Summary
concluding that an insurer providing safety services to a manufacturer was not liable under Section 324A to the user of a manufactured product because the insurer did not "replace" the manufacturer's duty to design a safe product
Summary of this case from Padilla v. Hunter Douglas Window Coverings, Inc.Opinion
No. 89-5408ND.
Submitted May 16, 1990.
Decided July 10, 1990.
Gary Hamblet, Los Angeles, Cal., for appellant.
Mitchell Mahoney, Minot, N.D., for appellee.
Appeal from the United States District Court for the District of North Dakota.
Before FAGG, Circuit Judge, BRIGHT, and HENLEY, Senior Circuit Judges.

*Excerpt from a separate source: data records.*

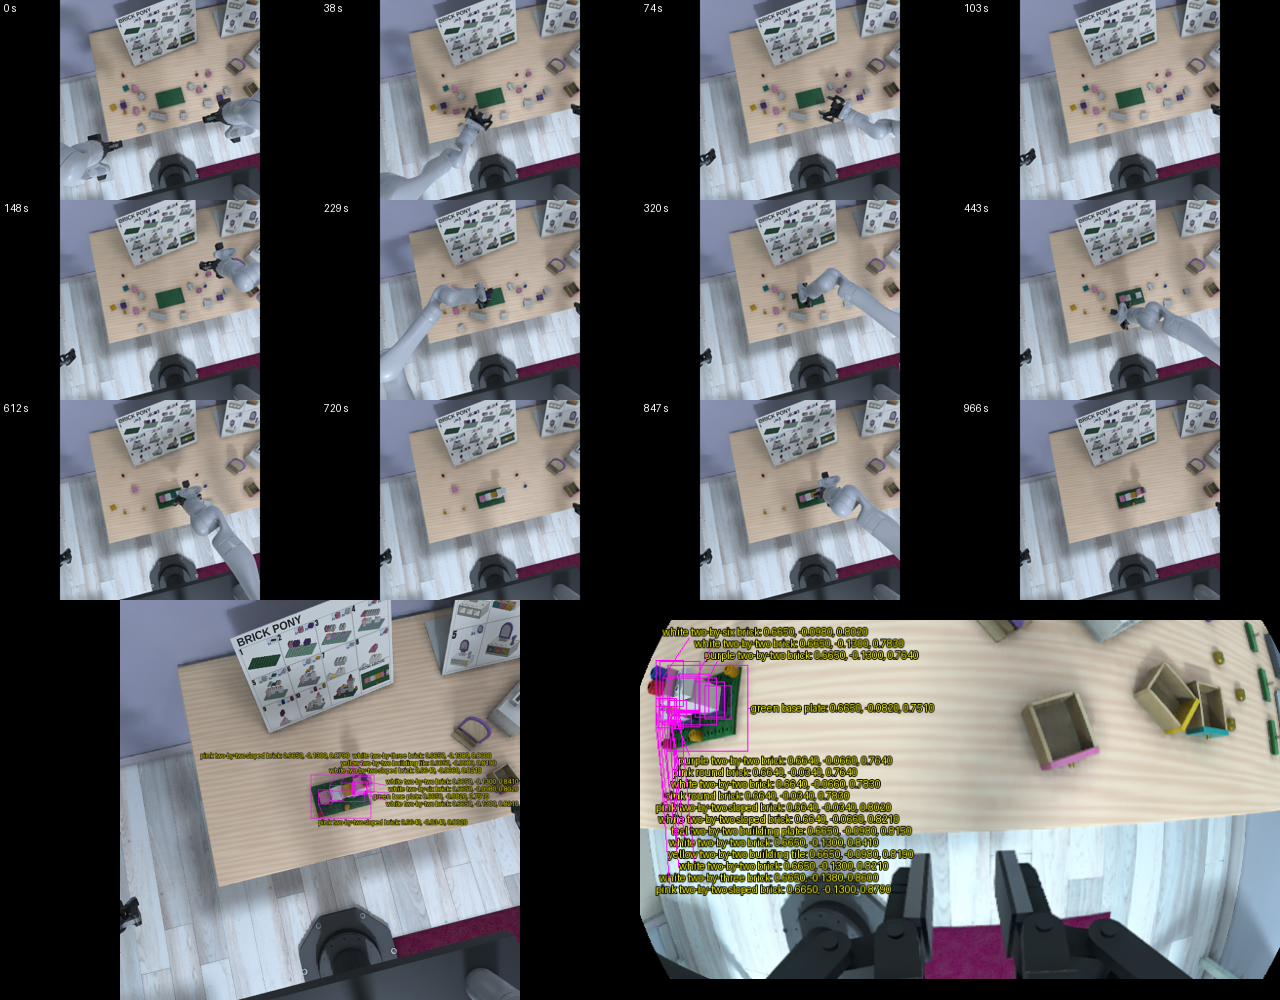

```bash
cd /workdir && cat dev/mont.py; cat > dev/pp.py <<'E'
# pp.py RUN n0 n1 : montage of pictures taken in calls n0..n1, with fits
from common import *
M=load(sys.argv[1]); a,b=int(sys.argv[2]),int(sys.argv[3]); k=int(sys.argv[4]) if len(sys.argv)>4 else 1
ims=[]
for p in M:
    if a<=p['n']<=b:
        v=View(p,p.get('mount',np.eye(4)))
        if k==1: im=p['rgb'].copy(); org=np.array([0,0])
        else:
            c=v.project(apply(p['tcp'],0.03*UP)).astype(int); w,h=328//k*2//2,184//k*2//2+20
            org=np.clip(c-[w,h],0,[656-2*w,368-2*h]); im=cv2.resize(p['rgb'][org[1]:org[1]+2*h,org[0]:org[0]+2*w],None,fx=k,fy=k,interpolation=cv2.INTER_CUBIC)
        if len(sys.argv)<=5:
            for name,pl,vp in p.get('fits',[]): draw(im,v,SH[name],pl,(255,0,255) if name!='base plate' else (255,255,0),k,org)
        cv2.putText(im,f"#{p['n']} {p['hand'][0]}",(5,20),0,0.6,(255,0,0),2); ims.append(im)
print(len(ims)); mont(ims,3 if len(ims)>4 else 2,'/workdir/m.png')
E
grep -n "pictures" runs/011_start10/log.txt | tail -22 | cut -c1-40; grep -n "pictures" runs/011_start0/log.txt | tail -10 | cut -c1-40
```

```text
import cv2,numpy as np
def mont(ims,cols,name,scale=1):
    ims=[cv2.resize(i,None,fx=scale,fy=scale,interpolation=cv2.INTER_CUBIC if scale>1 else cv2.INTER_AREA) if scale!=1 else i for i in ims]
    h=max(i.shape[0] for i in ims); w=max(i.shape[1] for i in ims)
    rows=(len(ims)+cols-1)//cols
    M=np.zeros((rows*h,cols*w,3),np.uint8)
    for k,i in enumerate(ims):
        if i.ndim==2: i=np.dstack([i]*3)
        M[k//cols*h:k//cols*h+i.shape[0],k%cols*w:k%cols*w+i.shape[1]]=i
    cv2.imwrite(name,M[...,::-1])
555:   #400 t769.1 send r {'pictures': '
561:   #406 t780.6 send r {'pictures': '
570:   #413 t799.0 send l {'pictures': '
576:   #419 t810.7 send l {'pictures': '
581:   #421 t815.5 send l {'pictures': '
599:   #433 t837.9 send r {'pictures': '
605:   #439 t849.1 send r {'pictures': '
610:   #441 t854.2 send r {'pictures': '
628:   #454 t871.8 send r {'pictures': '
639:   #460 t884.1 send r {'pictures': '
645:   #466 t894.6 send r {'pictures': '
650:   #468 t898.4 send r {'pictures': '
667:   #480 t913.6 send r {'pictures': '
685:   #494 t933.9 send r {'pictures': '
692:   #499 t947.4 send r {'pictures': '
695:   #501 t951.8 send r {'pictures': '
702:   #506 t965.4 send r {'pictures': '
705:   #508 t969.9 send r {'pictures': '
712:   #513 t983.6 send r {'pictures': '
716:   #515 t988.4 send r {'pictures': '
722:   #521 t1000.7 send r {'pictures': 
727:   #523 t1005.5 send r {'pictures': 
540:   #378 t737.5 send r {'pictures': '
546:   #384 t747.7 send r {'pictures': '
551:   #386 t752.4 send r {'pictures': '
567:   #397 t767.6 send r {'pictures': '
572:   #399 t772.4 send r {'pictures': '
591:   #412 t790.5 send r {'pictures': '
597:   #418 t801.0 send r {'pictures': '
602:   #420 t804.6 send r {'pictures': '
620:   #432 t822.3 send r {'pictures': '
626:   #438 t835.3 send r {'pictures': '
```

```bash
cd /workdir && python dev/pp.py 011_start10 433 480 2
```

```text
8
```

The district court granted summary judgment to Liberty Mutual Insurance Company (Liberty) after Edward Obenauer brought this product liability action against Liberty. Obenauer appeals, and we affirm.
Edward Obenauer severely injured his right hand while operating a baling machine designed by Vermeer Manufacturing Company (Vermeer). At the time Vermeer designed the baler, Liberty provided Vermeer with insurance and accident prevention services. Obenauer claims that because Liberty regularly inspected the baler and provided design advice to Vermeer, Liberty is liable to Obenauer for his injuries.
The courts of North Dakota have never decided the question of whether an insurer that provides accident protection services is liable to third parties, and the district court thus adopted the Restatement (Second) of Torts § 324A (1965) as North Dakota law. See Patch v. Sebelius, 349 N.W.2d 637, 642 (N.D. 1984) (applying section 324A to impose liability on road construction contractor). Neither Obenauer nor Liberty disputes the district court's choice of section 324A, and we defer to the District Court of North Dakota when it decides a question of state law that North Dakota state courts have not yet addressed. Kloster Co. v. Michigan Mut. Ins. Co., 882 F.2d 1308, 1310 (8th Cir. 1989).
Instead, Obenauer asserts the district court committed error in its application of section 324A. The district court held Liberty's inspections did not replace Vermeer's duty to Obenauer to design a safe product and did not constitute an "undertaking" under section 324A. Other courts have decided the question of insurer liability similarly. See, e.g., Davis v. Liberty Mut. Ins. Co., 525 F.2d 1204, 1207-08 (5th Cir. 1976); Rick v. RLC Corp., 535 F. Supp. 39, 46-47 (E.D.Mich. 1981); Smith v. Allendale Mut. Ins. Co., 303 N.W.2d 702, 710-12 (Mich. 1981). Because the district court's interpretation of Restatement § 324A is not "`fundamentally deficient in analysis or otherwise lacking in reasoned authority,'" Turley Martin Co. v. Gilman Paper Co., 905 F.2d 235, 238 (8th Cir. 1990) (quoting Pershern v. Fiatallis North America, 834 F.2d 136, 138 (8th Cir. 1987)), we decline to second-guess the court's formulation of North Dakota law.
We thus affirm the judgment of the district court.